Au finish, les troupes de Kagamé avaient militairement écrasé les hommes de Museveni. Suprême humiliation !
ADOPTER LA REAL POLITIK
Depuis ce sanglant épisode, les relations entre les deux ex-alliés sont teintées de méfiance. Il ne pouvait en être autrement car, à chaque fois qu'il y a défection des officiers dans l'un ou l'autre pays, pour divergences d'opinions, les opposants rwandais trouvent refuge à Kampala et les ougandais à Kigali. De quoi alimenter durablement le fonds de suspicion réciproque.
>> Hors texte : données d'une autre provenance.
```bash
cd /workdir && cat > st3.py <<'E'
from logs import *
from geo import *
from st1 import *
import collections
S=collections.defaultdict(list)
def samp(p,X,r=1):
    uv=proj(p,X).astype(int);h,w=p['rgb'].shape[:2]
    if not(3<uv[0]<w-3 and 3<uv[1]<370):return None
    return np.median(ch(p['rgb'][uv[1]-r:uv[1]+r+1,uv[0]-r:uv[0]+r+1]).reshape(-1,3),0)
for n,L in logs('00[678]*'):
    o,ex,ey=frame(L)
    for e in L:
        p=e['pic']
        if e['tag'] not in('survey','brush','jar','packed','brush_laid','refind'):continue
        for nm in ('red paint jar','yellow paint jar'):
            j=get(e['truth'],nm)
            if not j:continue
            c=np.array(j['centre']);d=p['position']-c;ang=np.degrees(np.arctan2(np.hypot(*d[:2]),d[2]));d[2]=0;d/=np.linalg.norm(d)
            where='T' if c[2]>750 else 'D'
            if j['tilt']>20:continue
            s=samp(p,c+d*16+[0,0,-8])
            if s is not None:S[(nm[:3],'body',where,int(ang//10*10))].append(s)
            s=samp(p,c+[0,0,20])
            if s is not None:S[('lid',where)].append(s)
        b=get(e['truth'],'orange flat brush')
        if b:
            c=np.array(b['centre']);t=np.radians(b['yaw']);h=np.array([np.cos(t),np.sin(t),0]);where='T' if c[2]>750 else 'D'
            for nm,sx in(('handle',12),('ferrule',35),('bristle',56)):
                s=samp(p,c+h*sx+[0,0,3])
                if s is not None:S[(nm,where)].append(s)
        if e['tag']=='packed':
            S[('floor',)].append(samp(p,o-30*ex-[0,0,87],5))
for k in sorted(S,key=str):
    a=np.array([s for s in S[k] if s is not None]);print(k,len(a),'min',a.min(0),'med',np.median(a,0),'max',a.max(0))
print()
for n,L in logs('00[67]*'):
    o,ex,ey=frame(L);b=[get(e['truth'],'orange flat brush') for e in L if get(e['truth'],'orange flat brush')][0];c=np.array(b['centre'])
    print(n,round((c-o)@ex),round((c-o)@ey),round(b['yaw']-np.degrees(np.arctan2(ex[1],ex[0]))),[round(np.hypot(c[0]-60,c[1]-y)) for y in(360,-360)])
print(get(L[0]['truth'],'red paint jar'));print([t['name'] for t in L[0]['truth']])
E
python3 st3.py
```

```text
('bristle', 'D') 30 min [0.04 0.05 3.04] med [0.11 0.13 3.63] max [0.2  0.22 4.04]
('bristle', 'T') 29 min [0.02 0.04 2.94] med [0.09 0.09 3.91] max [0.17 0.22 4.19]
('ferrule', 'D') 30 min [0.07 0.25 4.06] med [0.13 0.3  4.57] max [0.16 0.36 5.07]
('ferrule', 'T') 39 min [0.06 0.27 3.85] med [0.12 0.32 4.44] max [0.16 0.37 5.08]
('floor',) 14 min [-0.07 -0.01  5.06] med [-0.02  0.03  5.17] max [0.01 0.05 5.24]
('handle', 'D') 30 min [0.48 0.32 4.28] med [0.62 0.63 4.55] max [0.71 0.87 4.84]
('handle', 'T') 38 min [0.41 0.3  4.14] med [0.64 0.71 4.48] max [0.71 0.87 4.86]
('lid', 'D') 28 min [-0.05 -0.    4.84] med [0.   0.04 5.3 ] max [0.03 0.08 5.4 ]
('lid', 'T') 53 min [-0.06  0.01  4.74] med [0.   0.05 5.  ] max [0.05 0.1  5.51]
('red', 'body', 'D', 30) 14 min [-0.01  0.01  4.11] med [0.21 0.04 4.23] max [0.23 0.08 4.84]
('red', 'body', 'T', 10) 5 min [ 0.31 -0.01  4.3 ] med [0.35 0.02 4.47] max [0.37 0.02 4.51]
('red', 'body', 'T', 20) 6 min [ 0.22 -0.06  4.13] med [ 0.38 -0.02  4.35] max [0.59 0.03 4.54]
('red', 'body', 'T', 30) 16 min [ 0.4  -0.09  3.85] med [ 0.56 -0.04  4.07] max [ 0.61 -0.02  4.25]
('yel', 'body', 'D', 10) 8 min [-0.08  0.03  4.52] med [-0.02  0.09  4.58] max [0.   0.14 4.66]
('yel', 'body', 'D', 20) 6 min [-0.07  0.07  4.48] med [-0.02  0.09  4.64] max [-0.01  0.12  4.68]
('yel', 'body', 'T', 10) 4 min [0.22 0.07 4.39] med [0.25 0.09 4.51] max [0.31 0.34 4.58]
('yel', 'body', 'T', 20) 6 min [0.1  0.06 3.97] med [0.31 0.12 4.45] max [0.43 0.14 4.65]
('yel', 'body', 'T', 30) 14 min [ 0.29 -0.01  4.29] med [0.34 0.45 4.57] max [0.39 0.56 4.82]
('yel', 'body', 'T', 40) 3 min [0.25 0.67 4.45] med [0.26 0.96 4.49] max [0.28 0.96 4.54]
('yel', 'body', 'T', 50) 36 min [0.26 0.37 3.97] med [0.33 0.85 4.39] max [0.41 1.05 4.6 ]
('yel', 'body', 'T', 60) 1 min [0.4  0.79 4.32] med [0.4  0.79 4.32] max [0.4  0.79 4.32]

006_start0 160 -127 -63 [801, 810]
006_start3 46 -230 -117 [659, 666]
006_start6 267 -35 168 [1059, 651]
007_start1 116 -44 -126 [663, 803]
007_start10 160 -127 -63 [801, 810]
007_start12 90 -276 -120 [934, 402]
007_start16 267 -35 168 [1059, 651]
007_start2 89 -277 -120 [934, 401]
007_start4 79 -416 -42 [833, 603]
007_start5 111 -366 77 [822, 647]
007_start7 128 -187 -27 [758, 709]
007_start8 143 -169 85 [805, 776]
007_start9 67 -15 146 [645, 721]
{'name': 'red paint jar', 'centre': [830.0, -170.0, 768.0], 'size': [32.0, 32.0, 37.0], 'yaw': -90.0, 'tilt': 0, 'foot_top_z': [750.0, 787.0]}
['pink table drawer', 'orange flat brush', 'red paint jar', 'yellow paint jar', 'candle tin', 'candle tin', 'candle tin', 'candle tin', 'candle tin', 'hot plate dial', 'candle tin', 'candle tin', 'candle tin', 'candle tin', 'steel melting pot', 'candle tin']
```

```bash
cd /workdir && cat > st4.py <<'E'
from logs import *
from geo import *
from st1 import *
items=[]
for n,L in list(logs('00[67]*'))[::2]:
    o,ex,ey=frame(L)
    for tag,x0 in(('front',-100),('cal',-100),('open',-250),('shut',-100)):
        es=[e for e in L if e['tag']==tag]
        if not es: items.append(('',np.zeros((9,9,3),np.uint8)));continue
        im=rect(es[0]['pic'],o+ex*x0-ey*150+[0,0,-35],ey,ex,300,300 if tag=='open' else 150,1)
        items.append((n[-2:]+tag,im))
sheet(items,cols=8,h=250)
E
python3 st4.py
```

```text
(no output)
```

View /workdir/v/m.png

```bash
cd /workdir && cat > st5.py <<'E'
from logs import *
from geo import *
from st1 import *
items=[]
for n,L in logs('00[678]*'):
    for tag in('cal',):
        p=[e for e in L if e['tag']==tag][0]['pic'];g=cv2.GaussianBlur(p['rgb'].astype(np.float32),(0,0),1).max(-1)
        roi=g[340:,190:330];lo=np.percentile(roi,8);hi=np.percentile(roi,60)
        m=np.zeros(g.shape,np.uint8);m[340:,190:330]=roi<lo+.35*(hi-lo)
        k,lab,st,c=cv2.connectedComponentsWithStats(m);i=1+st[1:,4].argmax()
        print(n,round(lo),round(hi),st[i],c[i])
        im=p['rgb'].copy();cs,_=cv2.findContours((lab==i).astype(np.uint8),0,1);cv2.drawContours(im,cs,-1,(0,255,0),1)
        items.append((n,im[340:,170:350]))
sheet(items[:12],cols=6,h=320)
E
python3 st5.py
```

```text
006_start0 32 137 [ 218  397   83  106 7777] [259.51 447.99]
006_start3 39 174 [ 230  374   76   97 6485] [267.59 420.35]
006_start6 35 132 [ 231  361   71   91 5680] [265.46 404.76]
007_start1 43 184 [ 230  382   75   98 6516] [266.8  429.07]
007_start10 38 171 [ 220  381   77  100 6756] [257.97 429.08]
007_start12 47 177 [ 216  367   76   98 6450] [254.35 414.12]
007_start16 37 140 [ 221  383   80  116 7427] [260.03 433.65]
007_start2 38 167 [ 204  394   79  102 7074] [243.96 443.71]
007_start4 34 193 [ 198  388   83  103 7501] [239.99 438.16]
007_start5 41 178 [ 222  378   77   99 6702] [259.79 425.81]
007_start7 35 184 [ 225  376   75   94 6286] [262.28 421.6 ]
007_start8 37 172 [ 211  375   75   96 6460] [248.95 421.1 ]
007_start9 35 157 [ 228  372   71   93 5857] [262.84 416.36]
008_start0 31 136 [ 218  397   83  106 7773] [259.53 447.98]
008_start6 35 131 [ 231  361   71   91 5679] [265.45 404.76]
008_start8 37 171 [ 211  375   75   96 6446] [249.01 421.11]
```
Il est permis de penser, sur base de ces observations, que la dénonciation de l'Ouganda contre le Rwanda est doublement motivée.
D'une part, partant du principe universel selon lequel «les Etats n'ont pas d'amis, mais plutôt des intérêts», l'Ouganda avait économiquement raison de se rapprocher de la RDC. Seule la RDC peut devenir son partenaire idéal pour le projet d'exploitation du pétrole du lac Albert.
D'autre part, l'Ouganda se sait condamné, il y a trois ans, par la Cour internationale de justice (CIJ) pour indemniser la RDC en raison de sa croisade meurtrière (concomitamment avec le Rwanda) de 1998-2003. Le règlement de la facture des dommages-intérêts, encore pendant, attend la concertation des deux pays dans un climat apaisé, un climat de confiance. Sur ce chapitre, l'arrogance de Kigali a rendu Kampala plus modéré, du fait des intérêts croisés que l'Ouganda peut tirer de sa coopération avec la RDC.
Qui s'étonnerait, dans les circonstances décrites ci-dessus, que l'Ouganda ait adopté la real politik, en tentant de noyer son ennemi, le Rwanda, et de se rapprocher d'un partenaire commercial tout désigné, la RDC ? La politique a ses raisons que, parfois, la raison ignore.